In praise of experts?

I did not agree with the distorted version of what Michael Gove said about experts. I find people with a genuine knowledge, enthusiasm and expertise about issues and problems are worth listening to and may be able to fix the trouble. A good doctor can diagnose and prescribe remedies. A good plumber can find the fault with your system and mend it. A good cook can produce a great meal. Studying, practising and keeping up to date in the relevant discipline is an important part of being able to do this.

The politician is the elected generalist who has to judge the expertise of the experts as a legislator and in some  cases as a Minister making government decisions.  When you are placed in such a position you soon discover that there are in most areas  a range of experts you can turn to who may have substantial disagreements about what is good advice. Most government and legislative issues are different from needing to know you have broken your arm where you  need a medical support for the bone to heal.
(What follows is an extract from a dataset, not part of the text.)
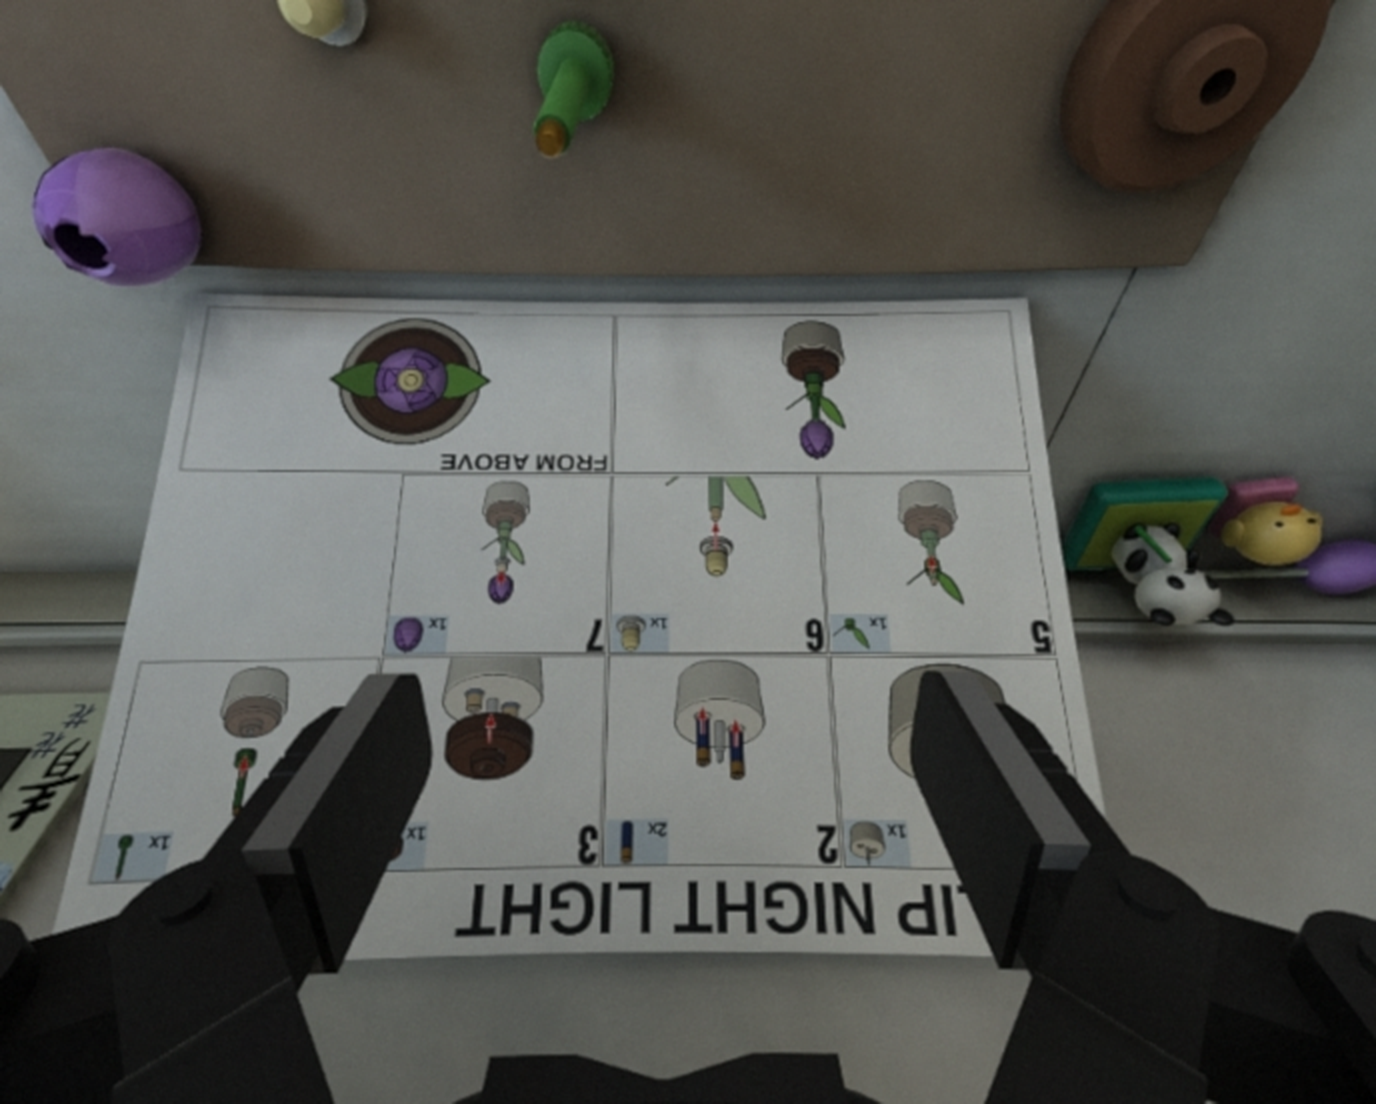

They are wider and permit a range of views of how to resolve a problem. There may even be big disagreements about what the problem truly is.  The politician has to cross examine the experts, think through the balance of probabilities, and apply commonsense  and a judgement about what the public will accept when making the decision.

What Michael was getting at was an even bigger problem in today’s world, where a large number of experts in a given field close ranks and all agree about an explanation or a preferred policy where the public is sceptical and where there is a reasonable chance they are wrong. This tyranny of the experts has bedevilled UK economic policy making all my adult life. As an example,  for years the Bank of England, many in the Treasury and international organisations told the UK we must join the Exchange Rate Mechanism. I and a few others pointed out it was likely to cause boom and bust and to be deeply damaging. Our credentials and credibility were constantly questioned. The establishment had its way. It duly generated a very predictable boom and bust, with huge damage to the  CBI businesses who had supported it and to many workers who lost their jobs. The same tyranny of the experts disagreed with rather more of us who said the credit boom of 2004-7 was unsupportable, only for us once again  to be proved correct. The experts also ganged up to try to get us to join the Euro, which would have done grave damage to both the UK economy and the Euro had we done so. Fortunately the public was more sensible than the experts and made it impossible for government to join.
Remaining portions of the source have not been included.